La tensión se masticaba en esta reunión de Rajoy y Sánchez en febrero de 2016, durante el bloqueo
La tensión se masticaba en esta reunión de Rajoy y Sánchez en febrero de 2016, durante el bloqueo - ÁNGEL DE ANTONIO

Rajoy busca un acercamiento con Sánchez tras la disolución de ETA

El presidente del Gobierno y el líder del PSOE estaban distanciados por el bloqueo de pactos de Estado

MadridActualizado:

La relación entre Mariano Rajoy y Pedro Sánchez ha pasado por más bajos que altos, y en los últimos meses se encontraba en un momento de depresión profunda. Su sintonía en Cataluña, para defender juntos el Estado de Derecho ante los golpistas, no se trasladó a otros ámbitos, como quería el presidente del Gobierno, y al final el contacto entre La Moncloa y Ferraz se congeló. Pero Rajoy ha encontrado un buen motivo ahora para intentar un nuevo acercamiento: la disolución de ETA.

El presidente quiere visualizar que el PP y el PSOE siguen juntos en un asunto de Estado como la lucha antiterrorista y en la etapa que se abre ahora tras la disolución de la banda. La línea de comunicación con Sánchez ha quedado totalmente abierta.

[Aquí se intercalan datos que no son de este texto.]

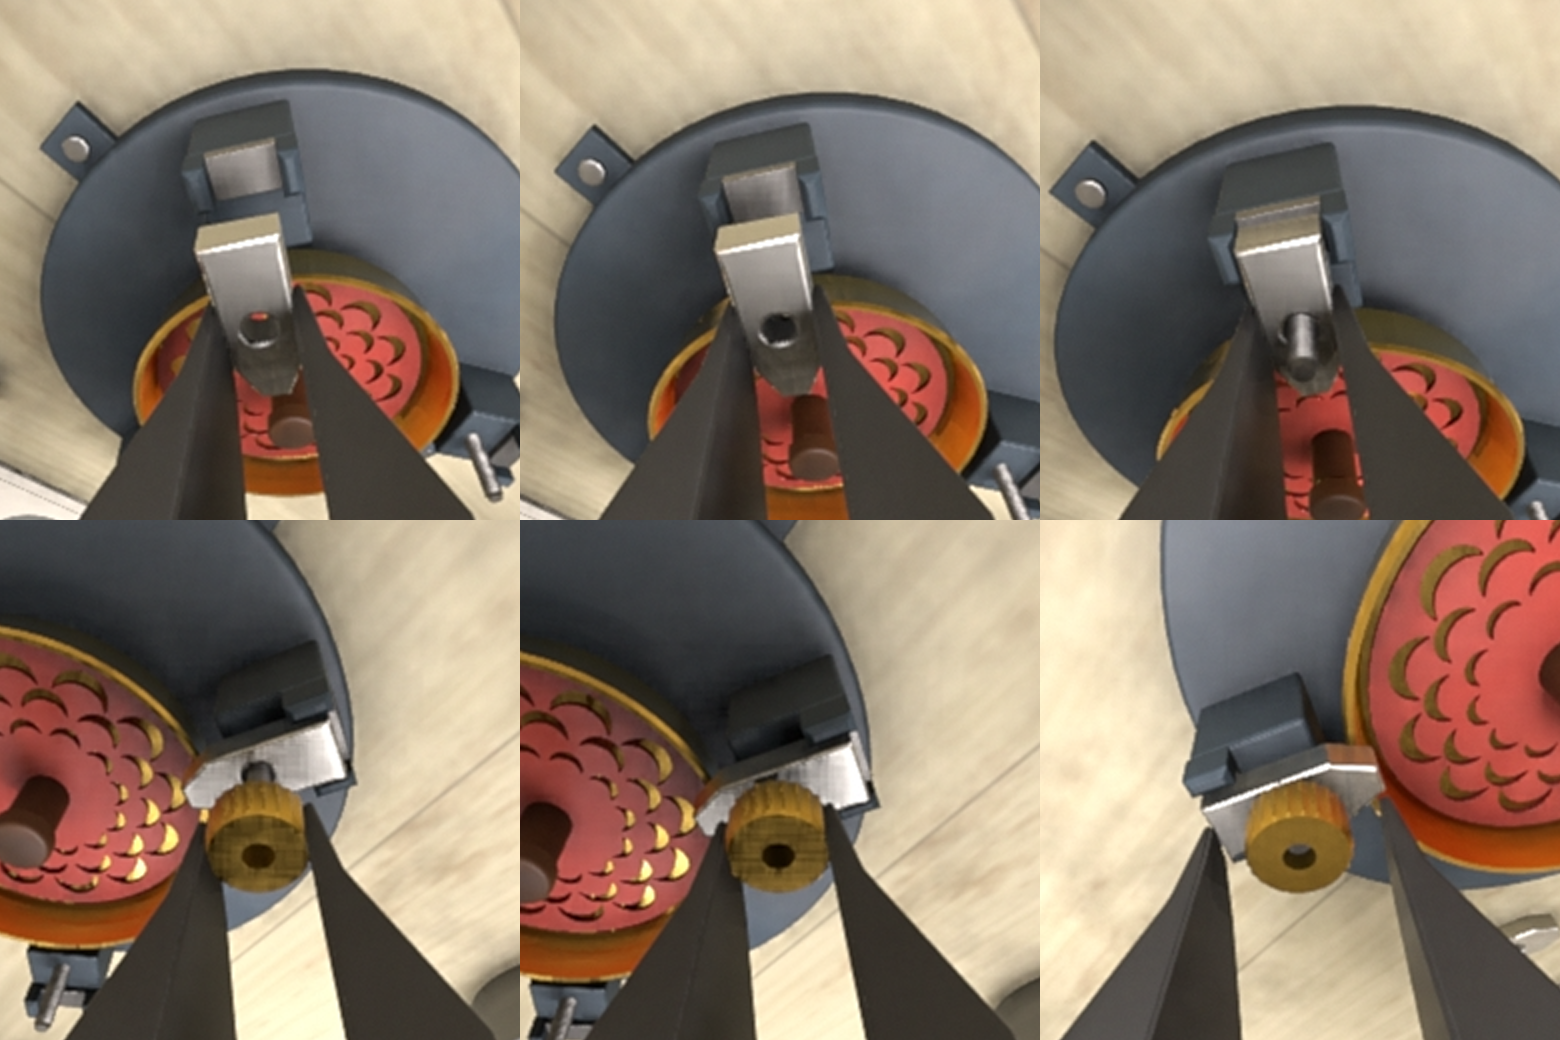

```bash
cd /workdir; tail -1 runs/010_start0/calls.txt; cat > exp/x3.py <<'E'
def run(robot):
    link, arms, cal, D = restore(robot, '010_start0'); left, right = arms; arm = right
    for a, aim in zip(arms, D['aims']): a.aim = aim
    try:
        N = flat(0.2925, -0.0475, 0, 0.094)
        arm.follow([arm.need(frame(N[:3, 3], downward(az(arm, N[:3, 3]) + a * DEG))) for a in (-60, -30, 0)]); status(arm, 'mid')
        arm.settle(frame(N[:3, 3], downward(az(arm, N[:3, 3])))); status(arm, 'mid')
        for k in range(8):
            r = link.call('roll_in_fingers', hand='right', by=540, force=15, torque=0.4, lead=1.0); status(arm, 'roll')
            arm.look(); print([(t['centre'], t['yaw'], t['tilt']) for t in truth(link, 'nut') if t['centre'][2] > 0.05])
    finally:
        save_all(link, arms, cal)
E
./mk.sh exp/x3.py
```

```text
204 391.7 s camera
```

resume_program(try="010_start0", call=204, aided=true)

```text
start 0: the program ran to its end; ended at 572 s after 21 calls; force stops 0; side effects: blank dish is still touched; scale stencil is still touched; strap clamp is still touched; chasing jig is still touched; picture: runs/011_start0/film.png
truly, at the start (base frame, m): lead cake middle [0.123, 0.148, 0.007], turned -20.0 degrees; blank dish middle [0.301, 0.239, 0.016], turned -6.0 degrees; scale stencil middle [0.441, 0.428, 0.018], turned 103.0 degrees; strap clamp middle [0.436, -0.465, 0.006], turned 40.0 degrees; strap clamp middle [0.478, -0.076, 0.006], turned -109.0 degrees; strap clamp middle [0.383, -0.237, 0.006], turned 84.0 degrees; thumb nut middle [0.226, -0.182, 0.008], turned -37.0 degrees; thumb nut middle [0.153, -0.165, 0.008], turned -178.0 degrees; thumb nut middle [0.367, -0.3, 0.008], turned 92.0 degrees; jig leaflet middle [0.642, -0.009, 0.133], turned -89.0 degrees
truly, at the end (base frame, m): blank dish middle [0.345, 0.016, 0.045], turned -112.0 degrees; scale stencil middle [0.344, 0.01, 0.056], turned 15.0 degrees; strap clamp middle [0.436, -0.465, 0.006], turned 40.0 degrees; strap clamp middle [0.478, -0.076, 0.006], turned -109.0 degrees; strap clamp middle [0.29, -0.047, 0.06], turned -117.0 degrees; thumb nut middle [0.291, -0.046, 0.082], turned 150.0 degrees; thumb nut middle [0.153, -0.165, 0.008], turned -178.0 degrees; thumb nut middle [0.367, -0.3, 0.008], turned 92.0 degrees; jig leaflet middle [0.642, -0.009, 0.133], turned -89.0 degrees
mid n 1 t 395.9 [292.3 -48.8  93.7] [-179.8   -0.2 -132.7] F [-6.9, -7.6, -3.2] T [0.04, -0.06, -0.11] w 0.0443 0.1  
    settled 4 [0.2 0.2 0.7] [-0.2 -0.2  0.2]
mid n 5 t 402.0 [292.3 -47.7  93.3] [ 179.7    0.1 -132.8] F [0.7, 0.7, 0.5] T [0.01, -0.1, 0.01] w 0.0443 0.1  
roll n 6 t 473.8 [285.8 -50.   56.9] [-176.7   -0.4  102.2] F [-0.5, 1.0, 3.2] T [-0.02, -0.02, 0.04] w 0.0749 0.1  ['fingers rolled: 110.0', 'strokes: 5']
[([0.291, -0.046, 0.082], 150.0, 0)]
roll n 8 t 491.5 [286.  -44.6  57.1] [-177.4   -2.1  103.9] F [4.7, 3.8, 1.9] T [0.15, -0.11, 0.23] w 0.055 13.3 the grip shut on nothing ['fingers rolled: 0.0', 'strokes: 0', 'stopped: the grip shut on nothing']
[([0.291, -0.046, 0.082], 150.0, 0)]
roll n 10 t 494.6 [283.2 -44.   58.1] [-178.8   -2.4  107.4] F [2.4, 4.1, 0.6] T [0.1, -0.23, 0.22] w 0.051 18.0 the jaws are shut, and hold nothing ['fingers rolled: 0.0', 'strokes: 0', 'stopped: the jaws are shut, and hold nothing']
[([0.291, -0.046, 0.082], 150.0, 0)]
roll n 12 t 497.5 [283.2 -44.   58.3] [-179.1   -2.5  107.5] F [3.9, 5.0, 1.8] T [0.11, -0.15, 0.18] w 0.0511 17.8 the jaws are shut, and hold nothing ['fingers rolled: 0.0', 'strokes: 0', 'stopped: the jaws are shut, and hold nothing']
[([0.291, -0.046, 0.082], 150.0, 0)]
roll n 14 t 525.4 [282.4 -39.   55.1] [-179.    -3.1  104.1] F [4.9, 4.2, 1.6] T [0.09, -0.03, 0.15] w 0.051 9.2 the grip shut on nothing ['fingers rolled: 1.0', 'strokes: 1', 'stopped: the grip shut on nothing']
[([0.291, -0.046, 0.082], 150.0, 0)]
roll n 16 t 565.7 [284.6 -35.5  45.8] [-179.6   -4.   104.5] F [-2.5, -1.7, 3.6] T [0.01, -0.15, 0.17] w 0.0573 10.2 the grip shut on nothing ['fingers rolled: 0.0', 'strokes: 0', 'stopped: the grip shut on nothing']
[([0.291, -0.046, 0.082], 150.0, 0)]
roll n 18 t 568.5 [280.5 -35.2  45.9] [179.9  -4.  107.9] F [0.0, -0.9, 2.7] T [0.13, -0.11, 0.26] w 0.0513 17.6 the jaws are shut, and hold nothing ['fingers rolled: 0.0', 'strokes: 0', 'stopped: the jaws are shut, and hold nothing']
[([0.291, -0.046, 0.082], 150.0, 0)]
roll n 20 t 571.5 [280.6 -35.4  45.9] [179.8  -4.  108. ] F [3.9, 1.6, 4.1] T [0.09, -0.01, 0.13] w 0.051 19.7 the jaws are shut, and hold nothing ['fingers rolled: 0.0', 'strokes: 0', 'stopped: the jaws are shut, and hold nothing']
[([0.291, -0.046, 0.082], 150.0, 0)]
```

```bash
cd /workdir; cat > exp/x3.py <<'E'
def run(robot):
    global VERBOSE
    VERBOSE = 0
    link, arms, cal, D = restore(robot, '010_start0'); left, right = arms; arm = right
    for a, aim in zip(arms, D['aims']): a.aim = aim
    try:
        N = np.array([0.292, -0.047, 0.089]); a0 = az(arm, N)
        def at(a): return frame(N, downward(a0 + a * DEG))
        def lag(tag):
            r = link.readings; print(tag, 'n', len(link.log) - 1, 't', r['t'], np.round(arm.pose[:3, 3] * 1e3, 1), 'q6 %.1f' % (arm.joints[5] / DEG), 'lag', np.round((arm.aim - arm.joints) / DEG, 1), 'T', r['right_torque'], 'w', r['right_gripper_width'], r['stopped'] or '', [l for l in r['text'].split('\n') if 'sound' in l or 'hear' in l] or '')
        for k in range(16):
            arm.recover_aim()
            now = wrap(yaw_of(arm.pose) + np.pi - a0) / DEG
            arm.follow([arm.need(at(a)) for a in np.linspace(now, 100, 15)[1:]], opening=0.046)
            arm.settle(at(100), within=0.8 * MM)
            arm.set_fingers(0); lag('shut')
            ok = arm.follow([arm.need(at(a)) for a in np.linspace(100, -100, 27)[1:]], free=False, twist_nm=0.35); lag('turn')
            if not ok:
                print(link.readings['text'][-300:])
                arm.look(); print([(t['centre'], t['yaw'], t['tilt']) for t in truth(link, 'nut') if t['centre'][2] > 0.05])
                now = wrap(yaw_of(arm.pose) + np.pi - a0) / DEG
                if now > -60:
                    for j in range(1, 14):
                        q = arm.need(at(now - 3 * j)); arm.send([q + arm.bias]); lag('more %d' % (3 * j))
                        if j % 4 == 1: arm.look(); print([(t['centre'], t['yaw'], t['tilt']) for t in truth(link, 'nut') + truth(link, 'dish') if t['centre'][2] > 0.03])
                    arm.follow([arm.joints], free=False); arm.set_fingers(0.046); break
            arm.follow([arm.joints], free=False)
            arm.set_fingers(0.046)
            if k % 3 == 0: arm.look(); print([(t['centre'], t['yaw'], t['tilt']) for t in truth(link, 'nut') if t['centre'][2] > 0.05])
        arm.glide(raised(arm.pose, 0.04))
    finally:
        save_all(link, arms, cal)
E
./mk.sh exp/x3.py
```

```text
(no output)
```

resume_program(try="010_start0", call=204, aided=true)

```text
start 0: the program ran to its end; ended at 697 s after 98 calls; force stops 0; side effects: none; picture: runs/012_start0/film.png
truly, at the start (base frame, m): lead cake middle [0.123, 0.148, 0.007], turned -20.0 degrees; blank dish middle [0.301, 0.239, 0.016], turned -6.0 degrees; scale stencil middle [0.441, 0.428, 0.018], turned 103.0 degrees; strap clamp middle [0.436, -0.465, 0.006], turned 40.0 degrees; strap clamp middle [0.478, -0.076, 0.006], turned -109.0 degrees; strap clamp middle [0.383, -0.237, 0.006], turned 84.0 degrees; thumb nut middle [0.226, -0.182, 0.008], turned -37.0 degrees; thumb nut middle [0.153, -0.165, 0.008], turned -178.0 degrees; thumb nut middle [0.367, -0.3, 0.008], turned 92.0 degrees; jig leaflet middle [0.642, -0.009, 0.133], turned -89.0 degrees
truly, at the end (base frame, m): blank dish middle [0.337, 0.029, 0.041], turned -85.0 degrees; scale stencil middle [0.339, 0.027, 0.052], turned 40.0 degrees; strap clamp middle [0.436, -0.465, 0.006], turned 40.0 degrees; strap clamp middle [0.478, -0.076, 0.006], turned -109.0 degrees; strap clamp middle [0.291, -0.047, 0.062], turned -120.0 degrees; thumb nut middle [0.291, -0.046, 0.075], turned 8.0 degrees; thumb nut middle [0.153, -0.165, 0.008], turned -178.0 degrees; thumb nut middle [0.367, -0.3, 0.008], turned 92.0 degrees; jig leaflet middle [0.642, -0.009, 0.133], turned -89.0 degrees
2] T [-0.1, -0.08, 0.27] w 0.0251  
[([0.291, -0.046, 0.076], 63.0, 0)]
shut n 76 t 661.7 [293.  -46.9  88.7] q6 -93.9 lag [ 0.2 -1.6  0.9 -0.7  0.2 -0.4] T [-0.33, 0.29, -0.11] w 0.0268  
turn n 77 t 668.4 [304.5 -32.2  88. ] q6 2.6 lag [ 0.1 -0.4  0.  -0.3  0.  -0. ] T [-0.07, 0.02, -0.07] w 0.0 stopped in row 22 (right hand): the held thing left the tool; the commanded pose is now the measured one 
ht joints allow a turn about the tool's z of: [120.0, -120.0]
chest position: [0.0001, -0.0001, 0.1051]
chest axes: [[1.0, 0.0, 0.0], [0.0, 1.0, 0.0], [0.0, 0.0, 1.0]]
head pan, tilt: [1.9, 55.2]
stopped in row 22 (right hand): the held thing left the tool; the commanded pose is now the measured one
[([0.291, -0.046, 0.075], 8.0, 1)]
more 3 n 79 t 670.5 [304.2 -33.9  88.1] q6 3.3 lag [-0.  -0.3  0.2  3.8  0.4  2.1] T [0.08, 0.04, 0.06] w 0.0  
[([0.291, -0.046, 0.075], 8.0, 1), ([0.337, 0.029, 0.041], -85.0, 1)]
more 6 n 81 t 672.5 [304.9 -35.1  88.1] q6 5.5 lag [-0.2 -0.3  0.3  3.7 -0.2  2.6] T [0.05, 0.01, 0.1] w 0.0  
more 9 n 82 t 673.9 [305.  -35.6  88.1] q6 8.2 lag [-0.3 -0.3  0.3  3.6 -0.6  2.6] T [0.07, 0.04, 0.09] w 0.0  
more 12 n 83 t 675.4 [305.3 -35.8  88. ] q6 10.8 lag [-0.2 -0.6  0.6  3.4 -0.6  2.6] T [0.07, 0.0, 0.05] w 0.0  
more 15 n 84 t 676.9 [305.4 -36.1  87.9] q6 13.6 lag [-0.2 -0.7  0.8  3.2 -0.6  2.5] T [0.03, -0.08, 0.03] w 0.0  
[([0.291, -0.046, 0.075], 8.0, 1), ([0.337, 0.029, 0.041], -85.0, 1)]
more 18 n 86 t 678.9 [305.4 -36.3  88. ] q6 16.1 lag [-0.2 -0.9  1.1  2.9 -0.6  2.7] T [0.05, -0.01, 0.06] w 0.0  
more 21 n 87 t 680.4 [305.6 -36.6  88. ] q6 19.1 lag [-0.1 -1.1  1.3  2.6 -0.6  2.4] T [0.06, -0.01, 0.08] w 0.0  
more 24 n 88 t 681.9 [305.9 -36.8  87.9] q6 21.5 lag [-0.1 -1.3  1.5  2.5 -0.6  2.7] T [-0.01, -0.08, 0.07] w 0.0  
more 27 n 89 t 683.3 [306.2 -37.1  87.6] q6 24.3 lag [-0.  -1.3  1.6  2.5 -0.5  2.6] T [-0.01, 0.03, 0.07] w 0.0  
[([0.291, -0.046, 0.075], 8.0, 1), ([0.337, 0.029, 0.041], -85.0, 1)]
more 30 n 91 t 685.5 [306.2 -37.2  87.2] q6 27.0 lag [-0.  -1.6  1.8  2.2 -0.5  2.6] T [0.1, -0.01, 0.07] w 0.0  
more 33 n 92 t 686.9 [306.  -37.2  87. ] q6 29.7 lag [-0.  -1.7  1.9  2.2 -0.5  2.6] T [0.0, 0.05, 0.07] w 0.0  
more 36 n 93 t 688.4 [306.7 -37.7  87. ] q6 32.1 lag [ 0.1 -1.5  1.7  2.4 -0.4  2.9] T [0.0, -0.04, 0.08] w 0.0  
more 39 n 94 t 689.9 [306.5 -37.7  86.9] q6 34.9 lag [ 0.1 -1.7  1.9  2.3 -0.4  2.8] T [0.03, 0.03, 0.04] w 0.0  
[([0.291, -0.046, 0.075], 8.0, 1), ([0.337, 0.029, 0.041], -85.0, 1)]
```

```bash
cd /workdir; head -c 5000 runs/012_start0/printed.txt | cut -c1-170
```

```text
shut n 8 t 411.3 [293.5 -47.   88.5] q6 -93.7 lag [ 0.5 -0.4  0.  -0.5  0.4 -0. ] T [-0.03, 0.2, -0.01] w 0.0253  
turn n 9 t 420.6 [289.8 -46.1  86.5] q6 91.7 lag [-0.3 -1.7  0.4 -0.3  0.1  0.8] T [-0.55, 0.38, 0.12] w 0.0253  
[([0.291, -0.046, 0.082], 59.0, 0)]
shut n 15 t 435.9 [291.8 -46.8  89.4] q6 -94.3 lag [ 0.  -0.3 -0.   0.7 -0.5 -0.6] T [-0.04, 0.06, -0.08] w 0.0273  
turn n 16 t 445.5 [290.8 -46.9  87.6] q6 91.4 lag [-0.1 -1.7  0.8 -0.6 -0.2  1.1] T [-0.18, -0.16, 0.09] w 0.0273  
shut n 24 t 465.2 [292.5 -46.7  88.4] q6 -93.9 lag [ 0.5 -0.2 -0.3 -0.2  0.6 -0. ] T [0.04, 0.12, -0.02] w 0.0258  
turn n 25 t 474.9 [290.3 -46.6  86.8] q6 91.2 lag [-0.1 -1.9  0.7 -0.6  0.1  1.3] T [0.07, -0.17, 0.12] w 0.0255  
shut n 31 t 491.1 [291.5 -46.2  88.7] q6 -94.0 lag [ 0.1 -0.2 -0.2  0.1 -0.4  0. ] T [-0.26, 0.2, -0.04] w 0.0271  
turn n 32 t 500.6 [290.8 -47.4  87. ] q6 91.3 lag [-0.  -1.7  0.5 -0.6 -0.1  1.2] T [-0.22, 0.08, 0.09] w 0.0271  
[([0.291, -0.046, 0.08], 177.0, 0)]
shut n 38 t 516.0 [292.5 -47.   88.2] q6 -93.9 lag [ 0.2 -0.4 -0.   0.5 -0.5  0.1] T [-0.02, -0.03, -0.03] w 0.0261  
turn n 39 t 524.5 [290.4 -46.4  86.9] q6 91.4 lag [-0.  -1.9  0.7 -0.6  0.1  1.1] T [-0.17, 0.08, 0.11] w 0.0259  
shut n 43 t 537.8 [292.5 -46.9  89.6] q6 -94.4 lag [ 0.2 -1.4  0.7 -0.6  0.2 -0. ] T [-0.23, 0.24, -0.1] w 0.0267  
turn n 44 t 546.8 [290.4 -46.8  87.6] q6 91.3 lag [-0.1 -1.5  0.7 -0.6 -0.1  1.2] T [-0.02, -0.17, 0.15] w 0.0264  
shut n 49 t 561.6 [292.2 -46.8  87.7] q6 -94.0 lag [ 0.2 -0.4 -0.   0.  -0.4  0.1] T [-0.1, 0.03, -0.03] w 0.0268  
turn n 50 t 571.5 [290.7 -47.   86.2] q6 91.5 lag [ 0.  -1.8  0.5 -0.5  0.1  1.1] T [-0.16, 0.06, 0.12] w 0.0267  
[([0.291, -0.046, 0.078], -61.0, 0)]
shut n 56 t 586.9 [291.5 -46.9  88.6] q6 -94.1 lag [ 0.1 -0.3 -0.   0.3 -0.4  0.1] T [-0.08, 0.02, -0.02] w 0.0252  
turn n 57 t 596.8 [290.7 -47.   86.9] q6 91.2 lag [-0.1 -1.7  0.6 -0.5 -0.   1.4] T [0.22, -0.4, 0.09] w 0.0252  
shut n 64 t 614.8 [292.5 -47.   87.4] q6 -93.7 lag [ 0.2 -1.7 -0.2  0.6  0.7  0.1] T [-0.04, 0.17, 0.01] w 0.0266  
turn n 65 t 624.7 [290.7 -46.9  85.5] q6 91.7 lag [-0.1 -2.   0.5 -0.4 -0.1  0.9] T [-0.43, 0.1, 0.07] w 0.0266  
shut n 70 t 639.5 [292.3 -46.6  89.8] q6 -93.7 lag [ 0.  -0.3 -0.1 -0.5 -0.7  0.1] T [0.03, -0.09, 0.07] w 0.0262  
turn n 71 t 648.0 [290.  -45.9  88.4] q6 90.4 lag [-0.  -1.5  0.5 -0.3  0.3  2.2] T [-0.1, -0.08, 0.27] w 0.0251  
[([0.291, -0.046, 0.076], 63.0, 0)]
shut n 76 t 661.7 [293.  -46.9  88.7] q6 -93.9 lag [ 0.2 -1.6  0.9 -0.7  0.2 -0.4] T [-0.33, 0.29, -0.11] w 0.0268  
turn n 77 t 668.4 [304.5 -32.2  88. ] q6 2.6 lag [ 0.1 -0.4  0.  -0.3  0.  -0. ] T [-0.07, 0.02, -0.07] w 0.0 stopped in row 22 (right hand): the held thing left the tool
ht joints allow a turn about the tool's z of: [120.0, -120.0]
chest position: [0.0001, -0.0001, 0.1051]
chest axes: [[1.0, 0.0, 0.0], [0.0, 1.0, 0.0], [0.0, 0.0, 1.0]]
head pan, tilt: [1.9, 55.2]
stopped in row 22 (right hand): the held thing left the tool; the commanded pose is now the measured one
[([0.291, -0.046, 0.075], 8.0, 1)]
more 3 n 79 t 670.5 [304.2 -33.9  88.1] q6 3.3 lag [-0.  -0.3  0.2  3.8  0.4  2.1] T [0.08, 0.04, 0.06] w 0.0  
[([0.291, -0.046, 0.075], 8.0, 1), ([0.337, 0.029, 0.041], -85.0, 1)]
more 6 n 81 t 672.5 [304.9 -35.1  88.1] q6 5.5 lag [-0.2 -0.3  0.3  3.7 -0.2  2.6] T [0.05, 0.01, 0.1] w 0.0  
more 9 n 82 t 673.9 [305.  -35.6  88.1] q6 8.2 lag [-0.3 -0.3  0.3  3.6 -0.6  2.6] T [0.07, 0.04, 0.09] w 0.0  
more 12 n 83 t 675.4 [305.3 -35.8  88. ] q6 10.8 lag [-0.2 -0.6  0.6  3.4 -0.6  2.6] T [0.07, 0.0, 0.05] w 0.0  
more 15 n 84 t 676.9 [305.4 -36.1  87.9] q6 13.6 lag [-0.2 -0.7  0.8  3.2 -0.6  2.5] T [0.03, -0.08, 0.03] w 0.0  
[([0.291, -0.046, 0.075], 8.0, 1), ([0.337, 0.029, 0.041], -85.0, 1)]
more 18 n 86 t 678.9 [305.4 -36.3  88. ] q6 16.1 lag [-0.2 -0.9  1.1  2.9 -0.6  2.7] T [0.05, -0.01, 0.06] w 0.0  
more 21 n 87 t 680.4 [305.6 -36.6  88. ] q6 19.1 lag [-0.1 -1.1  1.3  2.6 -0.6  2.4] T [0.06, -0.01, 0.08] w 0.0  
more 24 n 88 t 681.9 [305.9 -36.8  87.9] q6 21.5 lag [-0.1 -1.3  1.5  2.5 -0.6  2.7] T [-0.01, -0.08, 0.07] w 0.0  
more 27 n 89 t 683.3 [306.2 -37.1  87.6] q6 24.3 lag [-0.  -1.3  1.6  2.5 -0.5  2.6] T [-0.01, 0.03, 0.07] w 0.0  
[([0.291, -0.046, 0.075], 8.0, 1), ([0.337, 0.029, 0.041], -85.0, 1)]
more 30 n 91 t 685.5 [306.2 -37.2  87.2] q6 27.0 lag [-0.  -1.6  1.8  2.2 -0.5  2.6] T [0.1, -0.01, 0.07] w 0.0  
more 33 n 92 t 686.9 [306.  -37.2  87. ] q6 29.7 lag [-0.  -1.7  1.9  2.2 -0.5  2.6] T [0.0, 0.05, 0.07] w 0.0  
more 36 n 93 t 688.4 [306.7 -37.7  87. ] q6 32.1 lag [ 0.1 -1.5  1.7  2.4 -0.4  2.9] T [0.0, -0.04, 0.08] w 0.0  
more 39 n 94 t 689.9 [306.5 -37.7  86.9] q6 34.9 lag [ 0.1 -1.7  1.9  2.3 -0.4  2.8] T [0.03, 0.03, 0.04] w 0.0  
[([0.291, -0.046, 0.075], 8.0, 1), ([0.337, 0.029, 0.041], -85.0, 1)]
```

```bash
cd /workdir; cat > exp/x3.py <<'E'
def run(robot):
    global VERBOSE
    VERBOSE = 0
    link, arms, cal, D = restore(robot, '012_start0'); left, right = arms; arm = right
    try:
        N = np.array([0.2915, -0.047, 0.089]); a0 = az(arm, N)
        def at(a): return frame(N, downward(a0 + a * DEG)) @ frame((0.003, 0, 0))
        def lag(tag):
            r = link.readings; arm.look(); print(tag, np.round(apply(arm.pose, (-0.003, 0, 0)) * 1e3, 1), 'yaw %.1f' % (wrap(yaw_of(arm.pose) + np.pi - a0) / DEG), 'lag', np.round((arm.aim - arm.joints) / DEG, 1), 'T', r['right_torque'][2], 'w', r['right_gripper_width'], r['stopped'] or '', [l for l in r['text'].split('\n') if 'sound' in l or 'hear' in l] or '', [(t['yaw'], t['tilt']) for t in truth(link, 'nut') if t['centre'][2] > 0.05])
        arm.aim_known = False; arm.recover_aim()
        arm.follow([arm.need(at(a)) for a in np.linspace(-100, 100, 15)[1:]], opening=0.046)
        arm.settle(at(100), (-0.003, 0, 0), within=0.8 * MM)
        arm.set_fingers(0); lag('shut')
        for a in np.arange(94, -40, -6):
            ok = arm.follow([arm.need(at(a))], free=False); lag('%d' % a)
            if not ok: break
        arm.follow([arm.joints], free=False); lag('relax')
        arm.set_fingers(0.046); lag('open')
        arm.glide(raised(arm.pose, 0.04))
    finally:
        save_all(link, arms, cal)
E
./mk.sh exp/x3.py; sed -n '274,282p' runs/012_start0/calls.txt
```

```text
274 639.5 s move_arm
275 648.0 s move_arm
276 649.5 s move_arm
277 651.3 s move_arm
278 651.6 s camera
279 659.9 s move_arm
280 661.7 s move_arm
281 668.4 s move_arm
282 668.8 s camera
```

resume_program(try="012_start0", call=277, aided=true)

Fuentes de La Moncloa aseguraron que el Gobierno tiene «máximo interés» en mantener la unidad de los partidos demócratas frente al terrorismo, «como ha sucedido siempre, con sus altos y bajos». De momento, Rajoy quiere consolidar la unidad de forma directa con Sánchez y Rivera. La convocatoria del Pacto antiterrorista, que el Gobierno tiene prevista para los próximos días, será una primera señal de que los partidos constitucionalistas siguen unidos. Rajoy quiere zanjar así cualquier duda sobre una supuesta «contrapartida» a la banda por su disolución, como podría ser un acercamiento generalizado de presos. Desde La Moncloa se ha advertido de que la banda no obtendrá «nada» tras su último comunicado.

La disolución de ETA ha servido así para que Rajoy y Sánchez retomen la comunicación perdida. En los últimos meses, Rajoy se sintió «decepcionado» cuando comprobó el «nulo interés» de Sánchez por alcanzar pactos de Estado que el Gobierno considera fundamentales, como el de las pensiones o el de Educación, según fuentes de La Moncloa. La falta de disposición del líder socialista para avanzar en la reforma de la financiación autonómica les separó más aún.

Pactos estratégicos

Fuentes parlamentarias explican que los pactos de Estado tienen, además, un interés político estratégico para el PP y el PSOE, ya que enviarían un mensaje de Estado y responsabilidad frente a la posición «amateur» de otros partidos, como Ciudadanos. De ahí la frustración añadida en La Moncloa, al creer que al PSOE le mueve más el desgaste total del presidente.

Rajoy y Sánchez nunca se han gustado. Su relación siempre ha estado presidida por la distancia. Tras la reelección del secretario general del PSOE ambos tardaron días en hablar, con lo que parecían anticipar la ruptura total de relaciones entre ambos. No fue así. La situación en Cataluña les unió por necesidad.

En su primer encuentro tras la reelección de Sánchez sorprendieron a sus propios equipos al reunirse durante dos horas y media en el Palacio de la Moncloa. Tras el encuentro se destacó su coincidencia «sustancial» en lo que tenía que ver con Cataluña. Era solo el preludio de las negociaciones para aplicar el artículo 155 de la Constitución. Conscientes de la excepcionalidad del momento ambos líderes salvaron sus diferencias y alcanzaron un nivel de sintonía y comunicación fluida que nadie habría podido imaginar tiempo atrás.

Sin embargo, la confianza no fue absoluta en Cataluña, y la frialdad volvió a ganar espacio en la relación. El detonante de este distanciamiento fue la estrategia respecto a Puigdemont. En Ferraz aseguran que las explicaciones que les daba en privado el Gobierno eran las mismas que trasladaron a la prensa: que la captura de Puigdemont se iba a producir en suelo alemán por las certezas de que Alemania facilitaría la extradición de Puigdemont en los términos análogos a los del delito de rebelión.

Ese día el líder del PSOE ya manifestó públicamente su malestar por esta cuestión. Aunque a la vez dejaba claro que no rompería de forma abrupta con el Gobierno en lo que respecta a Cataluña: «En todo caso, nosotros seguimos apoyando al Estado».

Desde el entorno del secretario general del PSOE se asegura que la última vez que se vieron fue en la cena en el Palacio Real con motivo de la visita de Estado del presidente de la República de Portugal.

Otro exponente del distanciamiento fue la propuesta española para el fortalecimiento de la Unión Económica y Monetaria, sobre lo que Sánchez pidió a Rajoy un consenso, sin éxito.